The Army consistently misses its annual recruitment goals by double-digit percentages. In the most recent fiscal year, it brought in some 55,000 recruits. The goal was 65,000, Stars and Stripes reported in September. A year earlier it only took in 45,000.
One obstacle: Too many would-be candidates carry too much weight. Overweightness and obesity have reached high levels in the United States. At some point, too much body fat causes, or has the potential to cause, well-documented health effects.
The Army is finding success with remedial courses to help recruits meet standards and become ready to survive basic training. The physical component of the course deals in part with weight. But, according to data compiled by the American Security Project, obesity affects too many service members already in, threatening readiness and harming retention rates.
Complicating things for the military, no less than for other parts of society, is the way the health question of weight gets mixed up with judgment of people over self discipline or appearance.
In nearly all job situations, a person’s weight or appearance is not and should not be a criterion for whether they can do the job. In some cases weight causes disabilities, but if the job doesn’t require specific physical prowess, then you can’t discriminate on the basis of a physical disability.
That’s the big difference in the military context. Physical stamina and strength and the requirements of certain pieces of equipment or vehicles do come into play. In most of the civil service, if someone acquires a disability, they receive reasonable accommodation. In the military, a disability can get you separated.

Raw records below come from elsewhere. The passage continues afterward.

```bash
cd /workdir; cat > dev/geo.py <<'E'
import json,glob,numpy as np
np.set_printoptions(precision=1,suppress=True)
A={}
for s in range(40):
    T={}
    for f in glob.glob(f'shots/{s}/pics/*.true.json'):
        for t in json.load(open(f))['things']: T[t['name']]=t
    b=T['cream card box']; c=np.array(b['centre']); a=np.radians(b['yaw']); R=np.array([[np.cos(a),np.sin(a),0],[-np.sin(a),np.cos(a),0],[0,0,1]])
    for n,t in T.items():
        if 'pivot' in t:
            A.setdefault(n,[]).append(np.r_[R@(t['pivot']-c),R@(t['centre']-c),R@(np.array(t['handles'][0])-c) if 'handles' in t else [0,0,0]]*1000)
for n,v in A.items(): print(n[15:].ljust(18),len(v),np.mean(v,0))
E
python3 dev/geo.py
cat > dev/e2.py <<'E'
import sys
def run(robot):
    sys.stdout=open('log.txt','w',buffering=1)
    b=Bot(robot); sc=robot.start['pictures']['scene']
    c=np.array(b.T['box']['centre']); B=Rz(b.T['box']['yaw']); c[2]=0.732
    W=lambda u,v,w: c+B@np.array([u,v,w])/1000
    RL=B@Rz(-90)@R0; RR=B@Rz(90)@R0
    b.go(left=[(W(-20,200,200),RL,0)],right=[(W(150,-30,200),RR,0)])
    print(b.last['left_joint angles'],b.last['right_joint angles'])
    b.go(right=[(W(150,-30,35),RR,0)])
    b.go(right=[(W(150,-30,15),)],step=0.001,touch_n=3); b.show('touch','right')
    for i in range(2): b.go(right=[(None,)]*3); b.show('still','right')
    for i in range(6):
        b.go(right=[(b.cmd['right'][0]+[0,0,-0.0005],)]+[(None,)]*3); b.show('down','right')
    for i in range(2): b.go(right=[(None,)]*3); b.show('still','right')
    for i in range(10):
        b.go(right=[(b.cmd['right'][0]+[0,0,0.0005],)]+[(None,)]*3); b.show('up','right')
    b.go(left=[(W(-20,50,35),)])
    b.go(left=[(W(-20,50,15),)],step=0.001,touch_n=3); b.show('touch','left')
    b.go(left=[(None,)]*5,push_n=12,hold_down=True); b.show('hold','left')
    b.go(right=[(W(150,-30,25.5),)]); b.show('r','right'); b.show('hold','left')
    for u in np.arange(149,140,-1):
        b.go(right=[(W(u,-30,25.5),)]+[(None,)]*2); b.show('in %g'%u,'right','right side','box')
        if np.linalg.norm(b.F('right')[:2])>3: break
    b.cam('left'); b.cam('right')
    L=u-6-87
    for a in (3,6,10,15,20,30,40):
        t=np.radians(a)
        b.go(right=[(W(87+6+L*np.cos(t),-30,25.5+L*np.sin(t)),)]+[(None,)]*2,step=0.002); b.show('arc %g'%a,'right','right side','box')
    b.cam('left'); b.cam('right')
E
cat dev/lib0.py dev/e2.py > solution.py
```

Medicine, therapy and training can often fix some physical conditions. Overweight and obesity is one of them. Not always, but sometimes.
That researchers at the American Security Project have published findings that more than two thirds of active duty military members are overweight or obese, and that the prevalence of these conditions steadily rises. The Project’s Courtney Manning chides the armed forces for no longer gathering body mass index (BMI) statistics, and therefore not having good data with which to go after the problem. She has a long list of recommendations for the Defense Health Agency, including this: “Body composition and military appearance regulations should be wholly reviewed and brought in line with evidence-based research. Policies allowing commanders to arbitrarily assign or exempt obese service members from medical intervention should be rescinded.”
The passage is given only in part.